Cuando las aves vuelan en V y los humanos olvidamos cómo hacerlo

Una mañana helada de febrero como todos los días, salía de mi casa para ir al trabajo,  ese día era especial “había dejado de llover,” era la primera vez que veía el cielo azul en semanas.  Las borrascas e intensas lluvias habían quedado atrás dejando las calles húmedas pero con el cantar de las aves revoloteando entre las fachadas de los edificios de Madrid.

Era una mañana como cualquier otra, con la diferencia de que hice una pausa para mirar hacia el cielo.  En ese momento la magia ocurrió.

Hay un momento mágico en el cielo que casi siempre pasa desapercibido al ojo humano por la vida que llevamos; el instante en que una bandada de aves traza una V perfecta surcando el cielo mientras migra.

No es solo belleza!

No es solo instinto!

Es una lección de vida que la naturaleza nos ofrece y que, paradójicamente, la especie más “inteligente” del planeta parece haber olvidado.

La sabiduría del vuelo en V

Las aves migratorias vuelan en V porque han descubierto —sin discursos, sin ideologías, sin egos— que juntas llegan más lejos.

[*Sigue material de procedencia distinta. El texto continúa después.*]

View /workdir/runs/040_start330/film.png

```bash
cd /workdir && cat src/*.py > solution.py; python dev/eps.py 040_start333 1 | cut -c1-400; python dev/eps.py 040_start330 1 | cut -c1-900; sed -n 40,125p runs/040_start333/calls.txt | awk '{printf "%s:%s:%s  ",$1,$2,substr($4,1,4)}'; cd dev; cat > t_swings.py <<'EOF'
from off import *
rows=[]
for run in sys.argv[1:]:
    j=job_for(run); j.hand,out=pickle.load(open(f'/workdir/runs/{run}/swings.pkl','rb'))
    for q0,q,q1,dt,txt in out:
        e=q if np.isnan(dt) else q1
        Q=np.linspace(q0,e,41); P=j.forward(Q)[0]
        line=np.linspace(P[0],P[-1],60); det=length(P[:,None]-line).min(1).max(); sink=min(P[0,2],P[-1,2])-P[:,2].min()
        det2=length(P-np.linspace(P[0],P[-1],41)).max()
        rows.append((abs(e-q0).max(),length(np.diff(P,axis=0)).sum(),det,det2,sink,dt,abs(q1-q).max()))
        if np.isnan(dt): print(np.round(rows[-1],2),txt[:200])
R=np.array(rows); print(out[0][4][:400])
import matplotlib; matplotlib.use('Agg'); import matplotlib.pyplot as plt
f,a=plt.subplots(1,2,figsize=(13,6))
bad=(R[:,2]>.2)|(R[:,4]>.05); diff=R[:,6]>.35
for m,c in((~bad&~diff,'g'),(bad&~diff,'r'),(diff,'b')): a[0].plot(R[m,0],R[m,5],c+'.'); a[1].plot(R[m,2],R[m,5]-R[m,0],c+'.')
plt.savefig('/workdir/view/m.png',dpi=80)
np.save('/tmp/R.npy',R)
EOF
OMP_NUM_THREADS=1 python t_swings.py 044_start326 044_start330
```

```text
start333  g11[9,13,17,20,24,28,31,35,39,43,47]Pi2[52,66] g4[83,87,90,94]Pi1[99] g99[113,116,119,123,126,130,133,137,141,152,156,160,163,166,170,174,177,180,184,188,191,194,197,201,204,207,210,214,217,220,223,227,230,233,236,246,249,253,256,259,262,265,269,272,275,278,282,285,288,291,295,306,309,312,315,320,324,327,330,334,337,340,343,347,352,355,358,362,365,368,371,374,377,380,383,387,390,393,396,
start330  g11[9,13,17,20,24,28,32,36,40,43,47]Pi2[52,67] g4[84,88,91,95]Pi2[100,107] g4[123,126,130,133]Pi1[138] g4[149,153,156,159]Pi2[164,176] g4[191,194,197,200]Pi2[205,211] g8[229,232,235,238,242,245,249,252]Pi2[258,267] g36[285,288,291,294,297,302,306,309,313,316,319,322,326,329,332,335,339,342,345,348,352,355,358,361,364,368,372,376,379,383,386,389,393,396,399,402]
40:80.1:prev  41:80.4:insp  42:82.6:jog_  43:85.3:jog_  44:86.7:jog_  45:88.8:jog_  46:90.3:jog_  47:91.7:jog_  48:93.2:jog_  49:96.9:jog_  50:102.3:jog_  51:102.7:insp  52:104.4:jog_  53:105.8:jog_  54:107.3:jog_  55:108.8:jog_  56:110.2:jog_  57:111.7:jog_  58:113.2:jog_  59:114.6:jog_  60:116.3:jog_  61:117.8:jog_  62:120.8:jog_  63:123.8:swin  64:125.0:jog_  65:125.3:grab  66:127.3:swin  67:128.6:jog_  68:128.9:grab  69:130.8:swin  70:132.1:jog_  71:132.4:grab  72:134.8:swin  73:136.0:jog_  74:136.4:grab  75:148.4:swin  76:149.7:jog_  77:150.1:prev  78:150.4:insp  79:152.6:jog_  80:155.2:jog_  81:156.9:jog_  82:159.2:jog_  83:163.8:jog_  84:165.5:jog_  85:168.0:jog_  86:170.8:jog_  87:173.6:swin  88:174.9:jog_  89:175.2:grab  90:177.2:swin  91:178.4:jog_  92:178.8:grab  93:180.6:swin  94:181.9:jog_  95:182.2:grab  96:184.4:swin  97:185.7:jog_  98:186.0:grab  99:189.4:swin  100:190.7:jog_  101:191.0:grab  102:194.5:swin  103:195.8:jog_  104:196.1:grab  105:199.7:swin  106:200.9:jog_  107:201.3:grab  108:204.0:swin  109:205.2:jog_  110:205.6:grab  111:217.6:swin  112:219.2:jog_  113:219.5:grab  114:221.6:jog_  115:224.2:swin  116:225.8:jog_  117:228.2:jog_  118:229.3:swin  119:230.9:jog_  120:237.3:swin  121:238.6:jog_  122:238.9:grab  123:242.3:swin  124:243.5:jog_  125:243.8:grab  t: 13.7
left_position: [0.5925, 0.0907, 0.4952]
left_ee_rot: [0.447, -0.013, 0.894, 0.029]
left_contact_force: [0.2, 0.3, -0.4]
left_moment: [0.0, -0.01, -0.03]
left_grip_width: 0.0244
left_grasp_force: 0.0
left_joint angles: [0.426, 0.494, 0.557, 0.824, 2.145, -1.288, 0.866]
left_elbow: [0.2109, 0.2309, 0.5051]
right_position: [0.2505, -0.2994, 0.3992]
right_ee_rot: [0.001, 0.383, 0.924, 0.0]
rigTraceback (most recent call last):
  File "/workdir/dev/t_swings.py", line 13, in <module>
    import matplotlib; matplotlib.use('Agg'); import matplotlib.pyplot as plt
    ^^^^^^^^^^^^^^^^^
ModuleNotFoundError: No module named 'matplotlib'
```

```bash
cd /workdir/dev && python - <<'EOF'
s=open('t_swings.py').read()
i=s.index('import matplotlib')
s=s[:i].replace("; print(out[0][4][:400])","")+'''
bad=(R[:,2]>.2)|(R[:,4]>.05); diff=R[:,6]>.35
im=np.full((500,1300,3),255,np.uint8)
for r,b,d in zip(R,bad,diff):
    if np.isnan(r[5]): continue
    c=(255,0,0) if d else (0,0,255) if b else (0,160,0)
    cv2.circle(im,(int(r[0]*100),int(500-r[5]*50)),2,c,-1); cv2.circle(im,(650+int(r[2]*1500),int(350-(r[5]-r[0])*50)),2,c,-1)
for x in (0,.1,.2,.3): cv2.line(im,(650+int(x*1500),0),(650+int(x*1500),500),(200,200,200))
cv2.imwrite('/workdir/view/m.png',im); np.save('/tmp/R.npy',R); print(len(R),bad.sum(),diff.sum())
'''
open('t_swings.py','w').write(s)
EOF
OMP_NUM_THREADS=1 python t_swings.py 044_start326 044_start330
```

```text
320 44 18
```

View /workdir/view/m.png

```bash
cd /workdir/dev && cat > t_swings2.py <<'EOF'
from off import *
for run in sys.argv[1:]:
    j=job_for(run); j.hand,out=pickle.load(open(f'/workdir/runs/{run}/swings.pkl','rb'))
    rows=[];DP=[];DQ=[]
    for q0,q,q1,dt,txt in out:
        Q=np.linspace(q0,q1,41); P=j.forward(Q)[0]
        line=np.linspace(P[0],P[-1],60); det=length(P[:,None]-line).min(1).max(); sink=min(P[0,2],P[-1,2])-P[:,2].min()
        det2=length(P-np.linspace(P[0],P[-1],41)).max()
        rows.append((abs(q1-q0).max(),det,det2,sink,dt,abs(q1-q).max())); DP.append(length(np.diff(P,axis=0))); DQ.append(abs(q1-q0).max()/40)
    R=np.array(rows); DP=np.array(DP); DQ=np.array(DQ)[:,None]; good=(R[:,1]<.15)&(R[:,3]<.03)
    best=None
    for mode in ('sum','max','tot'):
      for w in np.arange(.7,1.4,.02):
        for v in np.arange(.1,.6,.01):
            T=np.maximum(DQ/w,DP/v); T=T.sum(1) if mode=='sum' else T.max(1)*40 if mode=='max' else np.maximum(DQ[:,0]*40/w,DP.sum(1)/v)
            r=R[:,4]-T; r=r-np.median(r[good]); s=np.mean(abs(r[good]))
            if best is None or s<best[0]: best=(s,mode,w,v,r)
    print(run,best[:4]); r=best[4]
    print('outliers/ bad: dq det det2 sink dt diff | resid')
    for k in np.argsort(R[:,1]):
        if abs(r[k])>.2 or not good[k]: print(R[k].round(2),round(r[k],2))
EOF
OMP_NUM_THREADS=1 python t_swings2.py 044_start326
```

La ciencia lo confirma: el ave que va al frente corta el viento y reduce la resistencia para las que vienen detrás, permitiendo que toda la bandada avance con menos esfuerzo A B.

Cuando esa líder se cansa, otra la reemplaza, sin drama, sin competencia tóxica, sin necesidad de demostrar superioridad.

Es liderazgo distribuido,  es colaboración pura y supervivencia colectiva.

Siempre he admirado como en el reino animal el liderazgo y otros comportamientos  surgen de manera natural, en pro de la sobrevivencia del grupo, llámese manada, parvada o cardumen.

En muchas especies, los más fuertes toman la punta, pero rotan para que todos puedan descansar y continuar el viaje C.

Esto es el A B C de las especies…

Los veteranos guían, los jóvenes aportan energía, los débiles no son abandonados: se ajusta el ritmo para que nadie quede atrás.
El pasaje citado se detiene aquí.